В первую очередь Всеволод Некрасов был предтечей и основоположником московского концептуализма, хотя у него было свое прочтение этих процессов, непохожее на то, что предлагает Борис Гройс. С «готовой речью» работал Ян Сатуновский, а образец слова-как-руины есть у Евгения Кропивницкого в «Полустертой эпитафии». Образ автора-персонажа тоже появился прежде всего у лианозовцев, а потом стал общей чертой в концептуализме — от Льва Рубинштейна до Ильи Кабакова. Этот список можно долго длить, но, конечно, проблема наследования и влияний всегда сложнее, чем такая линейная логика «лианозовцы-концептуалисты». А так можно и соц-арт возвести к Лианозово, и множественно других культурных явлений.

Лимонов в эмиграции много сетовал на то, что лианозовцы не делают из себя икон и не пытаются пробиться в мировую культуру. Он противопоставлял им французских сюрреалистов — те фиксировали каждое свое действие на фото, устраивали различные пиар-акции, привлекали к себе внимание СМИ. Лимонов говорил, что Игорь Холин мог бы стать советским Селином, если бы лианозовцы постарались над своим продвижением. А правда, что мешало? Почему они были безразличны к мировому и вообще какому-либо признанию?
Этот тезис больше характеризует самого Лимонова, чем лианозовцев. Он был настоящей машиной по производству репутации — бунтарь, скандалист, гений, в общем, ренессансная личность. По сути, он сам и был своим главным произведением. При этом совершенно не верно делать из лианозовцев затворников и анахоретов. Они довольно активно были представлены на Западе: в 1964 году в Лондоне показали работы Оскара Рабина, а уже через год в Grosvenor Gallery прошла его первая персональная выставка. Поэты получили свою первую публикацию за рубежом тоже в 1965-м — в журнале «Грани». Впоследствии многие публиковались в тамиздате, и Холин тоже.
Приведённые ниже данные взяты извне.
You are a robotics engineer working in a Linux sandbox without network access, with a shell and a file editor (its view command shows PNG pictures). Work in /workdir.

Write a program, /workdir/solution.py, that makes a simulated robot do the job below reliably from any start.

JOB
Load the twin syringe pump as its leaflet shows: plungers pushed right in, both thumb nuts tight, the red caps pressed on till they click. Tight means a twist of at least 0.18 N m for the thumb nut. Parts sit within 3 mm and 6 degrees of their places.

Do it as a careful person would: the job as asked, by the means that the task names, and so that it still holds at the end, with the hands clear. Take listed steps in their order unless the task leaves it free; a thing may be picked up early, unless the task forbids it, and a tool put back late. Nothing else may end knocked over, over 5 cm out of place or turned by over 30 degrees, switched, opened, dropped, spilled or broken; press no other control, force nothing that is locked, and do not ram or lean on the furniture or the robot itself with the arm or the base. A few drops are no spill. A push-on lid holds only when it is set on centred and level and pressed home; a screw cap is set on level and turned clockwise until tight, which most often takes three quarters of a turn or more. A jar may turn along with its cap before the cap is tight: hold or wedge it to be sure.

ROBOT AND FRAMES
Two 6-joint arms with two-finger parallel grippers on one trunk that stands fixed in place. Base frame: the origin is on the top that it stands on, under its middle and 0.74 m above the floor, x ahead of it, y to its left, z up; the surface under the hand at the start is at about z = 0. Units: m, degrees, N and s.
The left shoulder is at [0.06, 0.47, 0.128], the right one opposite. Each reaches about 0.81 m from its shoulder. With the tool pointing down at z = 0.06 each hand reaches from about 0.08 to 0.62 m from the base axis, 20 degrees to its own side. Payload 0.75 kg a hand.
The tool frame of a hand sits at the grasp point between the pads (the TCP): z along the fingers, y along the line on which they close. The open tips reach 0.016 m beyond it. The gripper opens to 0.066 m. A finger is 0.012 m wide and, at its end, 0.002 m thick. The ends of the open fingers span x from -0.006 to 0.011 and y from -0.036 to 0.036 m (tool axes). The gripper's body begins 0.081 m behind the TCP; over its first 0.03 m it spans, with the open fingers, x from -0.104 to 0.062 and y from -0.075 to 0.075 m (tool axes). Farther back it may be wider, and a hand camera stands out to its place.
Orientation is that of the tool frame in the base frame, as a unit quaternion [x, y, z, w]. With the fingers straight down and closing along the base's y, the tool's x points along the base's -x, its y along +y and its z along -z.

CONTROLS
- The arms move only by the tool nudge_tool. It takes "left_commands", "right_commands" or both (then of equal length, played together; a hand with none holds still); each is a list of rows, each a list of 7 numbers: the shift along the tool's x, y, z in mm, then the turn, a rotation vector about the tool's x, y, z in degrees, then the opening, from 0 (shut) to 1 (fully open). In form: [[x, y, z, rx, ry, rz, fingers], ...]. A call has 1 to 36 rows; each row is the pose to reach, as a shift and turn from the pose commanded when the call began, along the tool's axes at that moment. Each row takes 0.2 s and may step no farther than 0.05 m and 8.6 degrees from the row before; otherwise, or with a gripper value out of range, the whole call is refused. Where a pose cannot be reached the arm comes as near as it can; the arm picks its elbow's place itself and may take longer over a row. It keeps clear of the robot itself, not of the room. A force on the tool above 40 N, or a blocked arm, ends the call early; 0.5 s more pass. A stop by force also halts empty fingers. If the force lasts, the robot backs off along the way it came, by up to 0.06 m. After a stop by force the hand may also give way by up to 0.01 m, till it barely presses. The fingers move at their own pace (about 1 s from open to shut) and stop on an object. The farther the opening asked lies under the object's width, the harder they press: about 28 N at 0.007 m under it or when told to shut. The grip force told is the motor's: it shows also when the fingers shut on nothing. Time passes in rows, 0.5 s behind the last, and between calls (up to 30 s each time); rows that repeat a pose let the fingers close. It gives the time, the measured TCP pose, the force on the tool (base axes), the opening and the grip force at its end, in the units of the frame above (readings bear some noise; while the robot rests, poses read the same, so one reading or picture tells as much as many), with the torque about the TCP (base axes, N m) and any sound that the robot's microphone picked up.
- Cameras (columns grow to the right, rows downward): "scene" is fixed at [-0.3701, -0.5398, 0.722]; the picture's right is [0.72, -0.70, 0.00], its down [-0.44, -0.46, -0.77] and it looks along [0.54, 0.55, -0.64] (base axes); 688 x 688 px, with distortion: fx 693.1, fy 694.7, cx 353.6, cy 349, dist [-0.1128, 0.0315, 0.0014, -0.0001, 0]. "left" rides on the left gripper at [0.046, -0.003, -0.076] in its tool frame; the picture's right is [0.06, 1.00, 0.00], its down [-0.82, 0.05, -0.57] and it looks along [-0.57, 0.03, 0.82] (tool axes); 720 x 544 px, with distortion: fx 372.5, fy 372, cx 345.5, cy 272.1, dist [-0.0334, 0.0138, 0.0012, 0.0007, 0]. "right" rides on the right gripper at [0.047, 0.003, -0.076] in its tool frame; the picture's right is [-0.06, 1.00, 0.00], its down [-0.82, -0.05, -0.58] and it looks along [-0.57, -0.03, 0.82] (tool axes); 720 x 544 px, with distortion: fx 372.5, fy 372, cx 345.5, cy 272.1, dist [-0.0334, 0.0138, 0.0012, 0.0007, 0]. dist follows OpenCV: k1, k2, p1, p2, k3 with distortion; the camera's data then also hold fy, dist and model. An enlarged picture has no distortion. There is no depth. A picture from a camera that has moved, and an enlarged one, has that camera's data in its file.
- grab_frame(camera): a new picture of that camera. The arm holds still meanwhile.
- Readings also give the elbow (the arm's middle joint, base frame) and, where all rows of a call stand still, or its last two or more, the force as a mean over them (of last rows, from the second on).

Опыт сплочения лианозовцев и выработанный ими художественный язык все еще продуктивны, или все-таки они устарели, как и любые групповые начинания прошлого века? Актуально ли хоть что-нибудь из их образа жизни и деятельности для современных авторов и художников?
Стратегии андеграундной культуры не устаревают, особенно в нашей стране. Всегда нужно помнить про практики ускользания от взгляда империи.